Financial highlights

  • Net revenue reached BRL 57.8 billion, up 18% year-over-year, with net income up 59% to BRL 1.1 billion; adjusted EBITDA was BRL 2.3–3.3 billion, down 29% YoY.

  • Leverage increased to 2.3x net debt/adjusted EBITDA, with net debt at BRL 31.6 billion and average debt maturity over 6 years.

  • Monetized over BRL 1.2 billion in tax credits this quarter, with a target of at least BRL 4 billion for the year and similar potential for the next three years.

  • CAPEX was BRL 2.2 billion, flat year-over-year, with a focus on completing major investments and entering a cash generation cycle.

  • Free cash flow for shareholders was -BRL 6.4 billion, reflecting seasonality and inventory build-up.

Outlook and guidance

  • 2024/25 guidance: sugarcane crushing between 82–85 million tons, favorable cost dynamics, and expanding exports.

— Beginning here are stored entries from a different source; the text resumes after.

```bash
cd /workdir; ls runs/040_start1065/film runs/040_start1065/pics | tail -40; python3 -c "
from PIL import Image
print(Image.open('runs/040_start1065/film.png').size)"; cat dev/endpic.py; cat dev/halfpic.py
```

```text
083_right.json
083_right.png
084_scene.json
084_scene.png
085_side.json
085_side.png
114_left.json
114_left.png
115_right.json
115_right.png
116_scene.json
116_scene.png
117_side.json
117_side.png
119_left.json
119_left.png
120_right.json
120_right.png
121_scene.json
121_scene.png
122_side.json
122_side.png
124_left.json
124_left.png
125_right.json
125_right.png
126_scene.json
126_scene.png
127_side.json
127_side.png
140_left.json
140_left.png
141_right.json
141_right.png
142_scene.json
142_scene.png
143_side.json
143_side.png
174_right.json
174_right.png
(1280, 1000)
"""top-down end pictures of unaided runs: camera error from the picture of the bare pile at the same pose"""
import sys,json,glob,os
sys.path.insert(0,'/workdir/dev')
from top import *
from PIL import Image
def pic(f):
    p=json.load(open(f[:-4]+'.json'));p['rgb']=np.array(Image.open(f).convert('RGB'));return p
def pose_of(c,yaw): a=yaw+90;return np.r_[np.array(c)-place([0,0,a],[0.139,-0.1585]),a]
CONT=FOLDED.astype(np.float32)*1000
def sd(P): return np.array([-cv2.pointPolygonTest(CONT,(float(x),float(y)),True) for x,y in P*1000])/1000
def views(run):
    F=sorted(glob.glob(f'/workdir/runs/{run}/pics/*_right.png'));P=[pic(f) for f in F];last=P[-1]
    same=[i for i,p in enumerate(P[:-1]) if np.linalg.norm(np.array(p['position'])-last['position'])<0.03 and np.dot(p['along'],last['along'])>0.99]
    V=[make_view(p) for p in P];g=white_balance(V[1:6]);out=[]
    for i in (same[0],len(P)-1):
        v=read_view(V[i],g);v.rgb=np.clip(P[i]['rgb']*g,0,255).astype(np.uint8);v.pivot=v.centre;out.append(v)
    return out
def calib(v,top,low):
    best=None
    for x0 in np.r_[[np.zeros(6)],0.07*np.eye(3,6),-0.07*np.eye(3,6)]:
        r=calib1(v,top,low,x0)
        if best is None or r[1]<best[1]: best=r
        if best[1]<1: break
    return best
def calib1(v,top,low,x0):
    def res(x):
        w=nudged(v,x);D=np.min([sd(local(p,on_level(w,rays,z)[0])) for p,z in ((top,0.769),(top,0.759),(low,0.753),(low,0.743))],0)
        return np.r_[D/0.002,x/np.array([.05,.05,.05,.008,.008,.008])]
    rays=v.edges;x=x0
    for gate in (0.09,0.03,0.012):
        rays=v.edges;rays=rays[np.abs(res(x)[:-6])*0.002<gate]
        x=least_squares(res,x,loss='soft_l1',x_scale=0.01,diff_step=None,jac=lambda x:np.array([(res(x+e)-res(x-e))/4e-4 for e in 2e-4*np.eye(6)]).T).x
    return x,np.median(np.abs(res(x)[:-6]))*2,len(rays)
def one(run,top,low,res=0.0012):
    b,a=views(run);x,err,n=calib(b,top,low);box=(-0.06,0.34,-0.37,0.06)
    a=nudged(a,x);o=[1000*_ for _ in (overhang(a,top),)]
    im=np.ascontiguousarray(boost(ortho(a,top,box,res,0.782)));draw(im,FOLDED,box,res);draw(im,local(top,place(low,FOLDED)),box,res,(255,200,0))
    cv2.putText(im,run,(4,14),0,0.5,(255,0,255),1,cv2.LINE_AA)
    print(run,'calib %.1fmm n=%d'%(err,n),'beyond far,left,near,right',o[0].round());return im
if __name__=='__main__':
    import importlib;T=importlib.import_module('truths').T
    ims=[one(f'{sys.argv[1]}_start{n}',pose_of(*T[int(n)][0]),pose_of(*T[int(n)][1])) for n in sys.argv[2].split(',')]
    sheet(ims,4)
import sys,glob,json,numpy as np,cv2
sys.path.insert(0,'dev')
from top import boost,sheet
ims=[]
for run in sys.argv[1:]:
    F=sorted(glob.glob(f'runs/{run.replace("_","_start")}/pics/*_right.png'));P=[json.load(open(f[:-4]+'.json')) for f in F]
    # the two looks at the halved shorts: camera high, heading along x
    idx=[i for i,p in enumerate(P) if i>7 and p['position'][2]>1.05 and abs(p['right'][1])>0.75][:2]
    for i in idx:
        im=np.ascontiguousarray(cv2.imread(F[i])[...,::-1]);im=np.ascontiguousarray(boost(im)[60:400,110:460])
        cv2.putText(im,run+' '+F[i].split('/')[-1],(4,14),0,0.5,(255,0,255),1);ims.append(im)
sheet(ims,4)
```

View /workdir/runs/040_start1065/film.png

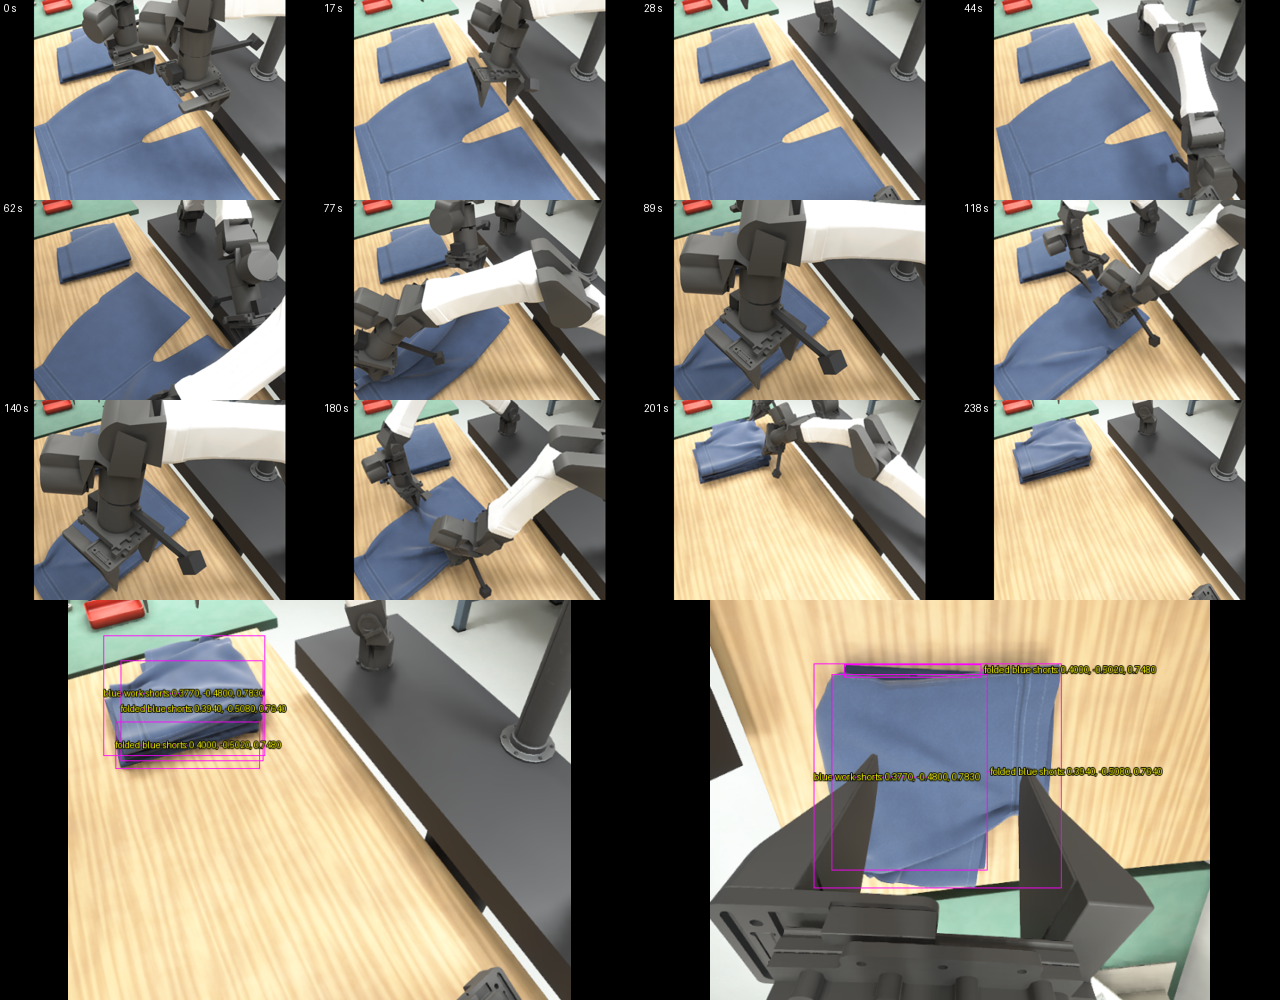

  • Adjusted EBITDA guidance of BRL 14.5–15.5 billion (+14% YoY); CAPEX guidance of BRL 10.5–11.5 billion (-13% YoY), with focus on renewables and agricultural business.

  • E2G program targets 4 operational plants and over 80 million liters of cellulosic ethanol production.

  • Leverage expected to fall below 1.8x by year-end, supported by inventory sales and strong free cash flow generation.

  • Mobility segment expects a new profitability plateau and network expansion.